In order to facilitate the process for gradual restoration of the variable rate reverse repo (VRRR) auction as markets settle down to regular timings and functioning and liquidity operations normalise, the RBI will also conduct fine-tuning operations from time to time as needed, Das said at the 21st FIMMDA-PDAI annual conference.

The aforementioned operations are to manage unanticipated and one-off liquidity flows so that liquidity conditions in the system evolve in a balanced and evenly distributed manner.

New instruments

The Governor felt that this is also an opportune time to consider new instruments to facilitate hedging of long-term interest rate and reinvestment risk by market participants such as insurance companies, provident and pension funds and corporates

He assured the participants at the conference that on its part, the RBI will endeavour to ensure adequate liquidity in the Government Securities (G-Sec) market as an integral element of its effort to maintain comfortable liquidity conditions in the system.

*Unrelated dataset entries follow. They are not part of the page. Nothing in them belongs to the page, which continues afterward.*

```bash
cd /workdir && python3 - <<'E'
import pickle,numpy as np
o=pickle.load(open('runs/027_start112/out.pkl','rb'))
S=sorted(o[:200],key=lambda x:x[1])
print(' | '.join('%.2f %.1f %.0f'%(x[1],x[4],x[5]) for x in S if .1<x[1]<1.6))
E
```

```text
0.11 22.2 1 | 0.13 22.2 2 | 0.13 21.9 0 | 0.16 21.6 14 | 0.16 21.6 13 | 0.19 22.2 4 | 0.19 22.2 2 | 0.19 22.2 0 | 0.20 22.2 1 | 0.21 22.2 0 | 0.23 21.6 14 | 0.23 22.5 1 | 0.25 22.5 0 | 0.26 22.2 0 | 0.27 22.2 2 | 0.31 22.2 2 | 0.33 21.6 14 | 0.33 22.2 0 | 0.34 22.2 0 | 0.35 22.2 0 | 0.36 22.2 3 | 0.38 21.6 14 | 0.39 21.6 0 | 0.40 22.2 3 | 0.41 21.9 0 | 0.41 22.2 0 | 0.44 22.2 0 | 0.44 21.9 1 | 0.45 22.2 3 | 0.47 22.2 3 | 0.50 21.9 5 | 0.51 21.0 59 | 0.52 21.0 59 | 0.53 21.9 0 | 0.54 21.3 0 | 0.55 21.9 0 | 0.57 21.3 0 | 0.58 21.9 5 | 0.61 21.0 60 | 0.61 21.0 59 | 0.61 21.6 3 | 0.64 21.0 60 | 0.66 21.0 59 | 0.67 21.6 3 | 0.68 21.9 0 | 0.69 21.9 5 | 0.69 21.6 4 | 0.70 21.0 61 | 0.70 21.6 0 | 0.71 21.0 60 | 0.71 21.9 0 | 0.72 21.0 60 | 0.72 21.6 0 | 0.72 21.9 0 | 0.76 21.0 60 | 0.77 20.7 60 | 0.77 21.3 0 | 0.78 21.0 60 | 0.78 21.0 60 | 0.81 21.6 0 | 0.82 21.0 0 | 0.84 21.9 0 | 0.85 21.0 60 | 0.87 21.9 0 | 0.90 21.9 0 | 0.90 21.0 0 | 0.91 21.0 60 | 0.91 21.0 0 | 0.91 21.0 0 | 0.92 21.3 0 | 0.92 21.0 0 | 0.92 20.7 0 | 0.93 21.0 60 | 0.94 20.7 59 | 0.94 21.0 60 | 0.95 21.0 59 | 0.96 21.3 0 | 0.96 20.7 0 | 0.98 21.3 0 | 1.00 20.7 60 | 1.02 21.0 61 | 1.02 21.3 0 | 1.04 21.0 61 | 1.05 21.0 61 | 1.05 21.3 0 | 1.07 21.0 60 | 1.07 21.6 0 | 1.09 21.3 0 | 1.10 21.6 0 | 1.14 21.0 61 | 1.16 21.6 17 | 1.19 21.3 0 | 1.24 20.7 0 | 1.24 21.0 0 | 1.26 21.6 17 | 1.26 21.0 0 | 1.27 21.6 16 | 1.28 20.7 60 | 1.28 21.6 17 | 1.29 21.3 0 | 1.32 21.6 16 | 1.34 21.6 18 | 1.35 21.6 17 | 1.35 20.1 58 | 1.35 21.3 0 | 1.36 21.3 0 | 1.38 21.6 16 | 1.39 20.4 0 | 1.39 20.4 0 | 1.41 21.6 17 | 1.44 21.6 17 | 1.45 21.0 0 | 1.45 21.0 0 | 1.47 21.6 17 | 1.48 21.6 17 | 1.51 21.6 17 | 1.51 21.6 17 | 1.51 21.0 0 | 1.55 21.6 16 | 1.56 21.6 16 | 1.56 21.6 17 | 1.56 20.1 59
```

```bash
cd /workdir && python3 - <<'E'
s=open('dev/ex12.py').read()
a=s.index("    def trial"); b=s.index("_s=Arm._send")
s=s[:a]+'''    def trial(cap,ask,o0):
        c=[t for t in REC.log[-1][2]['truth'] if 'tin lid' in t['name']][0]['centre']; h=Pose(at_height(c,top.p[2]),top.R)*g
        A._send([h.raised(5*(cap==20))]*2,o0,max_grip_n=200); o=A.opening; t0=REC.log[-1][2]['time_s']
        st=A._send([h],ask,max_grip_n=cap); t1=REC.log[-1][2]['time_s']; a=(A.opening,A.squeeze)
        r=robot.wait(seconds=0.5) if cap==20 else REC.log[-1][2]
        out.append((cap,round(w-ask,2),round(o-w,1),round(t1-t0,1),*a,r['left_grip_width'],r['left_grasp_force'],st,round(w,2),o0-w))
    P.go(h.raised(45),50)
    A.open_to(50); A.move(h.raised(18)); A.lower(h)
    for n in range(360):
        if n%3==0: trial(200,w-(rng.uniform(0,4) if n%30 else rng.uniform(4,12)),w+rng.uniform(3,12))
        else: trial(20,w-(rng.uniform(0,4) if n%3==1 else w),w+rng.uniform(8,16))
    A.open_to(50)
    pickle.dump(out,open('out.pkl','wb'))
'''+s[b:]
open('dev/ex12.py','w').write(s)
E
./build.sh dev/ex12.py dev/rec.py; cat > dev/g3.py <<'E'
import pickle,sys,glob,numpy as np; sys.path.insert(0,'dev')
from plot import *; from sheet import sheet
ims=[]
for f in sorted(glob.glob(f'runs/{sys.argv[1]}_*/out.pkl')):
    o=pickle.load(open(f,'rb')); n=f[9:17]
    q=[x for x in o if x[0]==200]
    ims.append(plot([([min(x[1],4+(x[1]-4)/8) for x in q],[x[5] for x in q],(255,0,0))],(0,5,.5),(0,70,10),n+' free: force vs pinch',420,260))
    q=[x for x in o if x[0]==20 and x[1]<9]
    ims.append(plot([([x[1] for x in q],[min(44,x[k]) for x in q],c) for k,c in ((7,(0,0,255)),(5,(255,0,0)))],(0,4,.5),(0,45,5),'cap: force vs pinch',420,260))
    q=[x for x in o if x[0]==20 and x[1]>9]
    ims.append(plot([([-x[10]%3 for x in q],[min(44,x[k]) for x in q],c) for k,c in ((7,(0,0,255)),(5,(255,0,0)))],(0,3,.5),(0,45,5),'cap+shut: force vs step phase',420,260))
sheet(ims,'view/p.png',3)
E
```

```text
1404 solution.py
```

Das observed that while the market for ‘special repo’ facilitates borrowing of securities, it is worthwhile to consider other alternatives that ensure adequate supply of securities to the market across the spectrum of maturities.

The suggestion comes as liquidity in G-Sec market tends to dry up during periods of rising interest rates or in times of uncertainty.

Securities: Lending and borrowing

Das also mentioned that discussions were held on the introduction of Securities Lending and Borrowing Mechanism (SLBM) with a view to augment secondary market liquidity, by incentivising ‘buy and hold’ type of investors (insurance companies, pension funds) to make available their securities to other market participants.

He urged that these discussions should be carried forward with a view to evolving market-based mechanisms that enable the lending and borrowing of securities as part of overall market development.

Emphasising that expansion of the investor-base is key to further development of the G-Sec market, Das noted that the RBI, together with the Government, is making efforts to enable international settlement of transactions in G-Secs through International Central Securities Depositories (ICSDs).

“Once operationalised, this will enhance access of non-residents to the G-Secs market, as will the inclusion of Indian G-Secs in global bond indices, for which efforts are ongoing,” he said.

Das felt that there is a need to develop a yield curve that is liquid across tenors.

In this regard, he remarked that the secondary market liquidity, as measured by the turnover ratio, is found to be relatively low on several occasions and tends to remain concentrated in a few securities and tenors.

“The yield curve accordingly displays kinks, reflecting the liquidity premium commanded by select securities/tenors,” he said.

“To a certain extent, this is the result of the market microstructure in India, dominated as it is by ‘buy and hold’ and ‘long only’ investors,” Das added.